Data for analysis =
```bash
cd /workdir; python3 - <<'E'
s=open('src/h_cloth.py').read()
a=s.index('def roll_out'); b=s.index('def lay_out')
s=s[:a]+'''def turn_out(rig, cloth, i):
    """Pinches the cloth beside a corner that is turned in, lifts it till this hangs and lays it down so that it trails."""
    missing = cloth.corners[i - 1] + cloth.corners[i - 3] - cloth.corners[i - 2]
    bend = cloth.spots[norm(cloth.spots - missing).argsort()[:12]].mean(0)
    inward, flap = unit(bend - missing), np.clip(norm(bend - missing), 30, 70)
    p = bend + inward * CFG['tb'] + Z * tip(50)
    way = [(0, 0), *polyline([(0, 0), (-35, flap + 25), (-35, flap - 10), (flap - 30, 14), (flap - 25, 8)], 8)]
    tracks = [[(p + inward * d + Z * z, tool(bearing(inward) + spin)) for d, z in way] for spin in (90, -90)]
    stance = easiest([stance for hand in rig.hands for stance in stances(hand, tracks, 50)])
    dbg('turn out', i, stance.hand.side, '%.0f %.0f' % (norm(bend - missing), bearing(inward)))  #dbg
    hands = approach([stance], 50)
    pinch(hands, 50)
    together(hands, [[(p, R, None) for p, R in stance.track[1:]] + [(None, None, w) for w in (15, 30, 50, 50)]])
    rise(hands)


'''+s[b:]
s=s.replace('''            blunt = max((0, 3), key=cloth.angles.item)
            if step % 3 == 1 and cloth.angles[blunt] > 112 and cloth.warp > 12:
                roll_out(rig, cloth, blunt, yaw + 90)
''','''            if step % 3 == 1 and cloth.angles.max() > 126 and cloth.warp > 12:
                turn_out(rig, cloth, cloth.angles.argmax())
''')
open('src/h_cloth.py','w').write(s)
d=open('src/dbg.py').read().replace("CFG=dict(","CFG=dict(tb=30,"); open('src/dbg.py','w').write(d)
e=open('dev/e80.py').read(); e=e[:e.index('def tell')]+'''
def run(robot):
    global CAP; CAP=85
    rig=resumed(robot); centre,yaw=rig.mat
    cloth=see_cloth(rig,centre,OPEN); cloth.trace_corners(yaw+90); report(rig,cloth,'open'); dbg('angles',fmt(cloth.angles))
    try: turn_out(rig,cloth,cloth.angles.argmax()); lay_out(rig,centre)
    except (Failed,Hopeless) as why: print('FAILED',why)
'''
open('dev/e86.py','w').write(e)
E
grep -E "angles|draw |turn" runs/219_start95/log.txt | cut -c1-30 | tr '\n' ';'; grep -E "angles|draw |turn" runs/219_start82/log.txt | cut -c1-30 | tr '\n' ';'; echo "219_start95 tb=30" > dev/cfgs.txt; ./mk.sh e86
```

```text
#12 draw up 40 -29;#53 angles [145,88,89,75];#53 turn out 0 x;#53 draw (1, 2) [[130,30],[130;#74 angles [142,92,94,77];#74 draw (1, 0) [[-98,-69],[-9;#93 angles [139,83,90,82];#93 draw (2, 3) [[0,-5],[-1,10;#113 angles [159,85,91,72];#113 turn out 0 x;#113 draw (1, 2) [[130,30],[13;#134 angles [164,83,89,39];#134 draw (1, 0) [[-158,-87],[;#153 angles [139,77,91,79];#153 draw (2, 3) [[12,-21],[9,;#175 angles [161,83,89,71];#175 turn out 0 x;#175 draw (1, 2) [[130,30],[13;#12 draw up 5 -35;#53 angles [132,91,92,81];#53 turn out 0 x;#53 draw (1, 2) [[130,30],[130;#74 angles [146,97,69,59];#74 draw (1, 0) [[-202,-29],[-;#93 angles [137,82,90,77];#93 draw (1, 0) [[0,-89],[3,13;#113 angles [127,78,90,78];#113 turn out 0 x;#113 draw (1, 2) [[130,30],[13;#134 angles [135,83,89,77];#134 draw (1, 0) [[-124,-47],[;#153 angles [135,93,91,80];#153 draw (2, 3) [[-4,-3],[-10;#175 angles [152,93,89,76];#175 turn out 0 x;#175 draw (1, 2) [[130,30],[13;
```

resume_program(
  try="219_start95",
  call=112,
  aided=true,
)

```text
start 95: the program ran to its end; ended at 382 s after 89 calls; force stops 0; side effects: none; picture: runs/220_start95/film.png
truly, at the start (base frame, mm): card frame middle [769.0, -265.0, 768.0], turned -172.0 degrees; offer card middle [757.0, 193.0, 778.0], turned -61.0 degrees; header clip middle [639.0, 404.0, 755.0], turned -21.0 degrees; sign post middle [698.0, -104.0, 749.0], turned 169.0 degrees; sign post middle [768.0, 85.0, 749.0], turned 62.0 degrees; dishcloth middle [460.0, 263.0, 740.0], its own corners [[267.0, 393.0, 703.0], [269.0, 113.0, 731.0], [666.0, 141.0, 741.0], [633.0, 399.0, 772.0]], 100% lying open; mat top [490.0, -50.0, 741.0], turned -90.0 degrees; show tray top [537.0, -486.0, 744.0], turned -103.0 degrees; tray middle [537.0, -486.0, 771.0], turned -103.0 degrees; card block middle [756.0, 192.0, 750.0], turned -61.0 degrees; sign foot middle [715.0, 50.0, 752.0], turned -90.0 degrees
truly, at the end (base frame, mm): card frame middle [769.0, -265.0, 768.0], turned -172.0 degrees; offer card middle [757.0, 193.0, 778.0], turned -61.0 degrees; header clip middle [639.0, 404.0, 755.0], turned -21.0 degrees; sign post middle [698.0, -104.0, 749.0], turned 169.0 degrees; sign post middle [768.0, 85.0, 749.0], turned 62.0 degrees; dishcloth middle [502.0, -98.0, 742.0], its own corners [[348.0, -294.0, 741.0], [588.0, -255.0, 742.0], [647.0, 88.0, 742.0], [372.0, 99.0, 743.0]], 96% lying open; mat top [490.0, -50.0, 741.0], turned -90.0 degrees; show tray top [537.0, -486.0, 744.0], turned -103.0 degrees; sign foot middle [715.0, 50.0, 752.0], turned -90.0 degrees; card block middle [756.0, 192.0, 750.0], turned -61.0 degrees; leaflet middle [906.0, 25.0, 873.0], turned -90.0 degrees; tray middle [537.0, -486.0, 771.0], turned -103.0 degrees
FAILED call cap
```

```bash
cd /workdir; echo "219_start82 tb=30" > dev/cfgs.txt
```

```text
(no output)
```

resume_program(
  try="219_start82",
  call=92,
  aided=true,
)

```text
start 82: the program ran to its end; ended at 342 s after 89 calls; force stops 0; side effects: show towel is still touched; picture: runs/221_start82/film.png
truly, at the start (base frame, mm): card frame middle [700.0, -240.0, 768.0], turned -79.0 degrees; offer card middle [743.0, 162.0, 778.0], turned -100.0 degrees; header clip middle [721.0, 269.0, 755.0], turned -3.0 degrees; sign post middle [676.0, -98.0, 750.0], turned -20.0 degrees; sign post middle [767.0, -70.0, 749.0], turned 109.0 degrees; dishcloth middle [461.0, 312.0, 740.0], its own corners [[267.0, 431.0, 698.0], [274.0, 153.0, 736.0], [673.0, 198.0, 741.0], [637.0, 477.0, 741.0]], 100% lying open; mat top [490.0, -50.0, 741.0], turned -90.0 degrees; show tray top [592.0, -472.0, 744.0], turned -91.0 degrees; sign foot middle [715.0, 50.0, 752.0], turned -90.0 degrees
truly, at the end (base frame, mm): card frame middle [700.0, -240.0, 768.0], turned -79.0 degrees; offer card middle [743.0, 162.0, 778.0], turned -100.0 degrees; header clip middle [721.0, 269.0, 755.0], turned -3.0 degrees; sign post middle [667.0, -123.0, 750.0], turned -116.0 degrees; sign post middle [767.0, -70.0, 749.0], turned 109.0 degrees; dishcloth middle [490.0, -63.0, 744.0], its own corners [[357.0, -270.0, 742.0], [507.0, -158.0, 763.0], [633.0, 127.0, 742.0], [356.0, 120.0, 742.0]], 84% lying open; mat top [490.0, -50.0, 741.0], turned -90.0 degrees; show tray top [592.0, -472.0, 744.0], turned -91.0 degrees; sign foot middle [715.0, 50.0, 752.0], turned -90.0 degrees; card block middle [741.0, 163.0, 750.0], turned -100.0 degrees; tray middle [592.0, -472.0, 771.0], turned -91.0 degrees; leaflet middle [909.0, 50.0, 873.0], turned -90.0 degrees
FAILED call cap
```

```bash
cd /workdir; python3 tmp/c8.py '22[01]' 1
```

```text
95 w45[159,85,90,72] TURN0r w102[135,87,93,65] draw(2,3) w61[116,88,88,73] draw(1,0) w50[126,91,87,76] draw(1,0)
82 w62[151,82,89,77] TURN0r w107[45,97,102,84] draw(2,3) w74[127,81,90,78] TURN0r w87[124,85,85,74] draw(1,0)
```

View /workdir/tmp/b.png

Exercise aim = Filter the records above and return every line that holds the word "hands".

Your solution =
    stance = easiest([stance for hand in rig.hands for stance in stances(hand, tracks, 50)])
    hands = approach([stance], 50)
    pinch(hands, 50)
    together(hands, [[(p, R, None) for p, R in stance.track[1:]] + [(None, None, w) for w in (15, 30, 50, 50)]])
    rise(hands)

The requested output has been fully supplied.